Generally, a covenant not to compete is when a Illinois employee agrees not to work for an employer's competitors when the employee leaves the company. Covenants not to compete are also known as "non-compete clauses". Compensation might be paid for employees who sign the covenant, or at times the employment might be conditioned upon such an agreement.
When are Covenants not to Compete Unenforceable?
Foreseeing whether or not a judge will uphold a covenant not to compete is generally difficult. While the employer?s interests are significant, Illinois courts place great weight on an individual?s freedom to pursue the employment they want. Accordingly, courts have only upheld those agreements that they consider reasonable under the circumstances. Terms contained in a covenant not to compete will be struck down by a court as unreasonable if they bind the employee for an unusually long period of time or if they cover an unreasonably large geographic area around Chicago.

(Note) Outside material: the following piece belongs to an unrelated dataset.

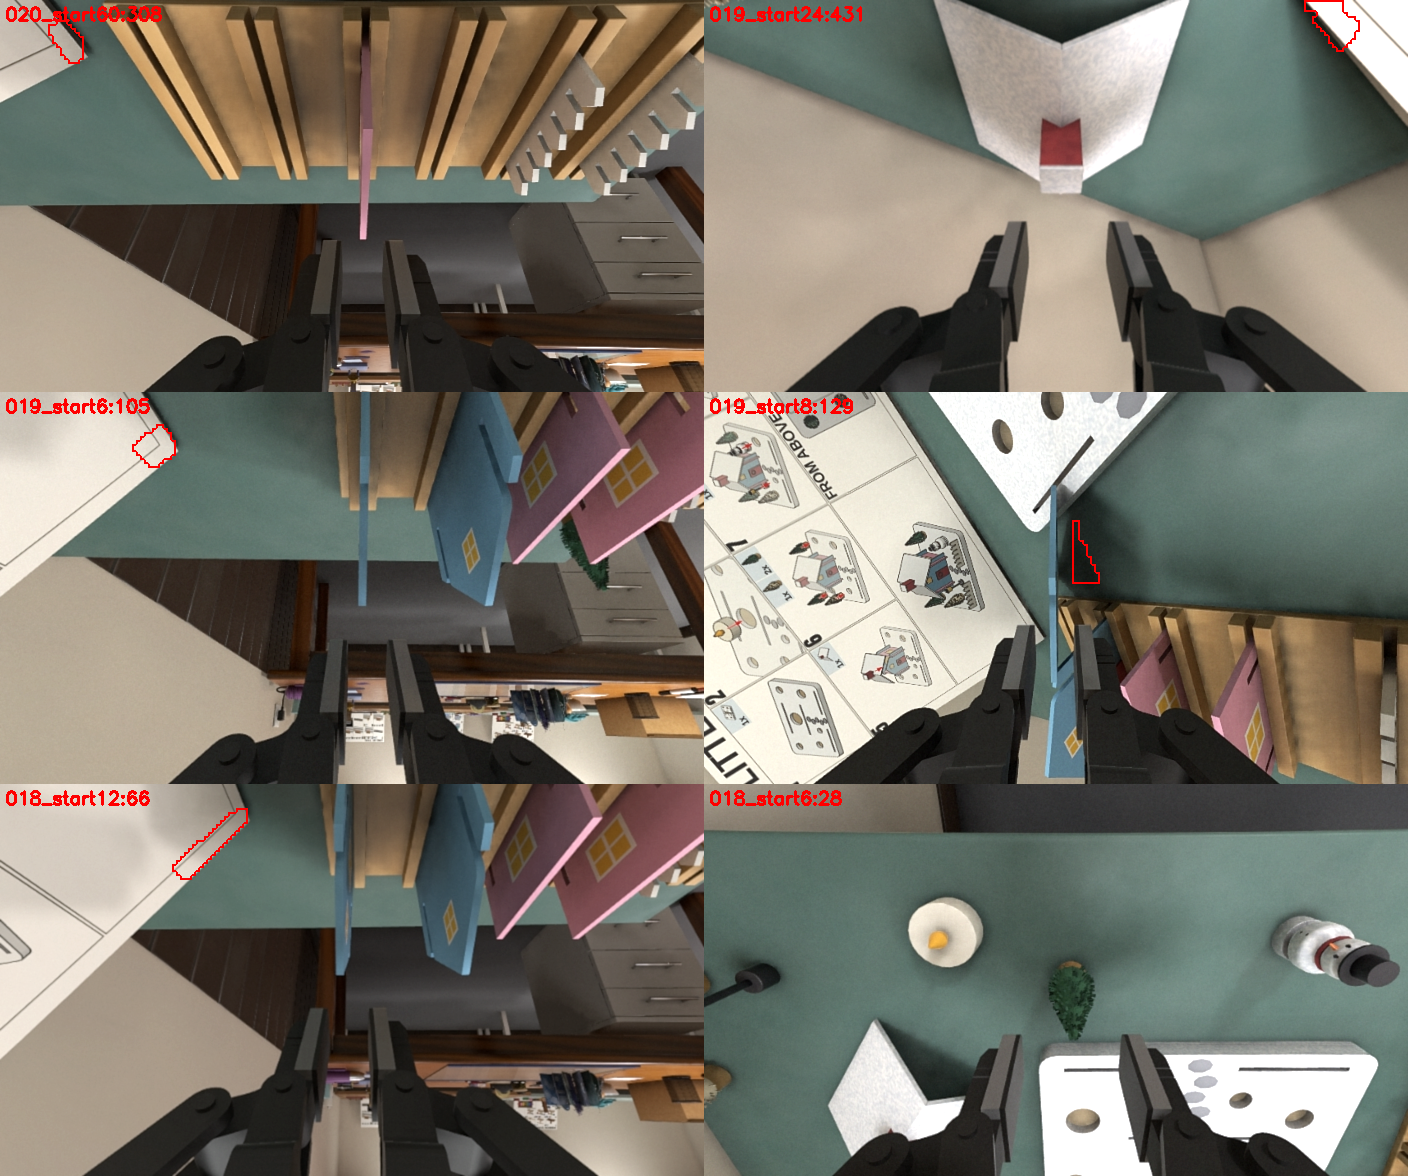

Covenants not to compete are also required to deal only with competitors who are reasonably related to the employer's line of industry. Finally, the employer must have a legitimate business interest behind its motivation for mandating a covenant not to compete.
Do I Need an Attorney when Dealing with a Covenant not to Compete?
Since covenants could restrict your rights, you may wish to hire a Chicago, Illinois lawyer to review any documents. They will be able to negotiate further changes to the covenant, and can draft an entirely new one that is acceptable to all parties if needed. Attorneys can provide valuable counseling to employers who are contemplating suing an employer who breached a covenant not to compete. They can also assist employees who have signed an agreement limiting their employment options.